Read the article: Snipes, M., &amp; Taylor, D. C. (2014). Model selection and Akaike Information Criteria: An example from wine ratings and prices. *Wine Economics and Policy, 3*(1), 3--9. https://doi.org/10.1016/j.wep.2014.03.001


You will be carrying out a form of a robustness study to evaluate the working hypotheses proposed in Snipes and Taylor (2014). In this study, we will fit the same candidate models that Snipes and Taylor fitted in their analysis, however we will be using a different data set (e.g., our data includes more regions than Snipes and Taylor’s data). We will also make one change in the analysis, and that is we will treat vintage as a continuous variable; we won’t categorize it like Snipes and Taylor did. By using a different set of data and making slightly different analytic decisions we can more vigorously evaluate the underlying working hypotheses.

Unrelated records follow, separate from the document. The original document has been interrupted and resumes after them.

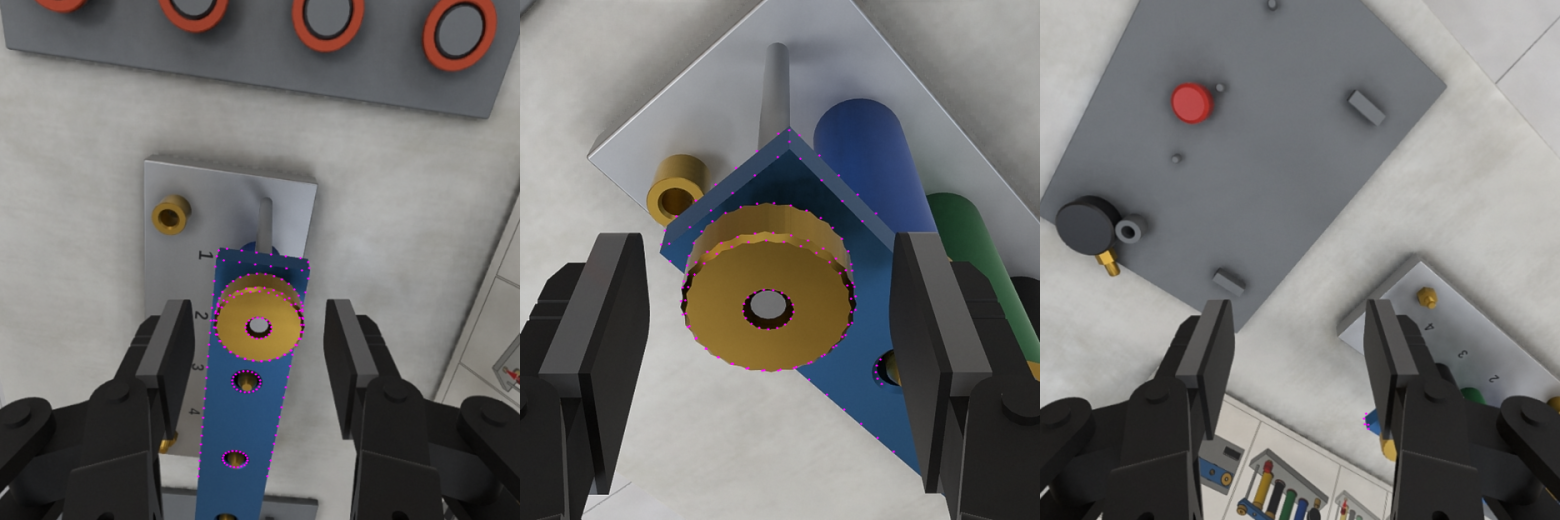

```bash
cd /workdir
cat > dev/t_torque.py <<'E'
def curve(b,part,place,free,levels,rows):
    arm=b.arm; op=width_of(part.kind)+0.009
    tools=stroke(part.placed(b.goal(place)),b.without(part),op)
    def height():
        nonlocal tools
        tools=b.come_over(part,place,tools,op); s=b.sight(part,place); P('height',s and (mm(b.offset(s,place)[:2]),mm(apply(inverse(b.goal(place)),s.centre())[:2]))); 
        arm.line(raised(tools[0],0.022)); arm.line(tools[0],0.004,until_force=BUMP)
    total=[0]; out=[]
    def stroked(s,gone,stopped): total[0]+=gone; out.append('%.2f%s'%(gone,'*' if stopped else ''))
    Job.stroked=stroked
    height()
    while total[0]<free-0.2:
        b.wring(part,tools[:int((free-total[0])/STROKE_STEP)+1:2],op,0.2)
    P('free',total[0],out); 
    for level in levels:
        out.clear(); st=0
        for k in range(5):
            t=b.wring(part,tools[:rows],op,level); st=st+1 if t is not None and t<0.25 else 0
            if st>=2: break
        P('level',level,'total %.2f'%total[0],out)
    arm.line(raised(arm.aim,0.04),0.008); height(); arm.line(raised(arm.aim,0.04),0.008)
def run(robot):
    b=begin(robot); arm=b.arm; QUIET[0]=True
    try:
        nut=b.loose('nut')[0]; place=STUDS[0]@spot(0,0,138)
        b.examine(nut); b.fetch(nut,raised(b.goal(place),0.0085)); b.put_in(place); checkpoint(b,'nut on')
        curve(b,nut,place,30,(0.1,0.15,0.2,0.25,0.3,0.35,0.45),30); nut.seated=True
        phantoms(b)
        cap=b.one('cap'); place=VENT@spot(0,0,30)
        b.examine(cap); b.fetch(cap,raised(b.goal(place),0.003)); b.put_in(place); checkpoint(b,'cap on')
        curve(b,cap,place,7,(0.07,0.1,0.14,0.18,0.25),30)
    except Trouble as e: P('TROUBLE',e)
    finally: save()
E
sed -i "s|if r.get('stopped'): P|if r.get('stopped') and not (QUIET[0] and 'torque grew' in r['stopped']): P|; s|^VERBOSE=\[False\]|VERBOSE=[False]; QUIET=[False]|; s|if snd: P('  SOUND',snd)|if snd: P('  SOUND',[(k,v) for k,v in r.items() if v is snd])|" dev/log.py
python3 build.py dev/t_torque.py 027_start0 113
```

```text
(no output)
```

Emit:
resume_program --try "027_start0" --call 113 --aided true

Fit the same nine candidate models that Snipes and Taylor fitted in their analysis, using the *wine.csv* data. In these models use wine rating (`rating`) as the outcome. Remember to treat `vintage` as a continuous variable in the models that include it. These models will be named Model 0, Model 1, ..., Model 8 to be consistent with the naming in the Snipes and Taylor paper. Use these fitted models to answer the questions in the assignment.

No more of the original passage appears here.